Joel Pohjanpalo ha vinto il Premio Calciatore del Mese AIC di marzo, e forse questo premio gli andrebbe dato di diritto ogni mese. Ha già segnato 19 gol in 27 partite e rappresenta la più grande speranza del Venezia di Vanoli per cercare di ottenere la promozione in Serie A. Per celebrarlo siamo andati a Venezia per vedere cosa significhi, oggi, vedere Pohjanpalo al Penzo.
Uno dei film più ironici e divertenti di Ken Loach si intitola Il mio amico Eric, ed è la storia di un postino di mezza età che, in un periodo di grande difficoltà, si ritrova a parlare con il suo mito: Éric Cantona. Il regista inglese, che ha abituato i suoi fan a drammi sociali dal sapore neorealista, in quel caso ha lasciato viaggiare la fantasia. Cantona appare in seguito a una fumata di erba, e da quel momento il protagonista si ritrova a seguire i consigli del campione e ad affrontare la vita con piglio più sicuro grazie alle sue pillole di filosofia. «Non sono un uomo... sono Cantona», precisa il francese al suo interlocutore durante uno dei loro scambi di battute. Una frase perfettamente in linea con lo stile sopra le righe dell'ex idolo dello United, ma che stonerebbe in bocca al calciatore che ho scelto per traghettarmi fuori dalla crisi di mezza età seguendo il suo esempio di vita: Joel Julius Ilmari Pohjanpalo.
“Il Doge finlandese, el gondolier... il nostro capitano”, lo definisce sui social un utente che si fa chiamare el_bicio, facendo seguire il messaggio dall'emoticon di un leone. Una serie di epiteti che aiuta a capire il tipo di rapporto che c'è tra il pubblico del "VeneziaMestre"– così preferiscono chiamare da quelle parti la loro squadra – e il suo attaccante. Era un po' che volevo vederlo dal vivo, così ho approfittato della Pasquetta per una gita al Penzo.
Arrivare allo stadio di Sant'Elena, come saprà chiunque lo ha visitato nel corso degli anni, è di per sé un'esperienza, un po' come tutto ciò che ruota intorno a quell'incredibile microcosmo che è la città di Venezia. Con me Erminio, mio Virgilio locale, e mio figlio di cinque anni, alla sua prima esperienza da stadio, e allo stesso tempo emozionato e scettico.

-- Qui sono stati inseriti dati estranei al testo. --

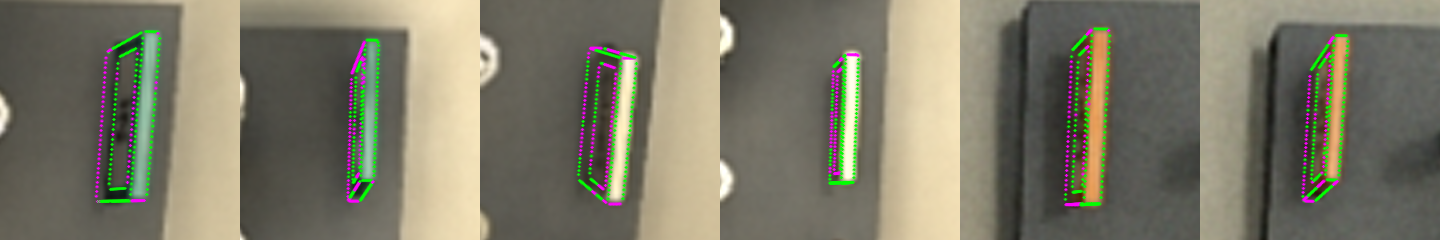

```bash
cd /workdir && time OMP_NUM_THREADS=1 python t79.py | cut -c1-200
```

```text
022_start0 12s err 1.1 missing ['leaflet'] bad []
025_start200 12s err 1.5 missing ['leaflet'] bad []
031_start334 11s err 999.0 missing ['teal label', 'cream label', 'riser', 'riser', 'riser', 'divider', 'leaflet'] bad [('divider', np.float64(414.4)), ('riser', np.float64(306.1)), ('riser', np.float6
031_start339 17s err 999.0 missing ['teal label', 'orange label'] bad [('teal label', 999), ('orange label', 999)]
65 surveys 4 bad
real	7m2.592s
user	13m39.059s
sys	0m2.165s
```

Prendere il vaporetto a partire dal Lido, in una giornata di pioggia e cielo grigio con le onde che sferzano la chiglia del battello, mentre si sta seduti comodi a poppa a guardare Venezia sfilarti davanti agli occhi, significa aver già portato a casa sufficienti ricordi per la giornata. O forse è questo quello che succede quando sai che presto vedrai dal vivo Pohjanpalo.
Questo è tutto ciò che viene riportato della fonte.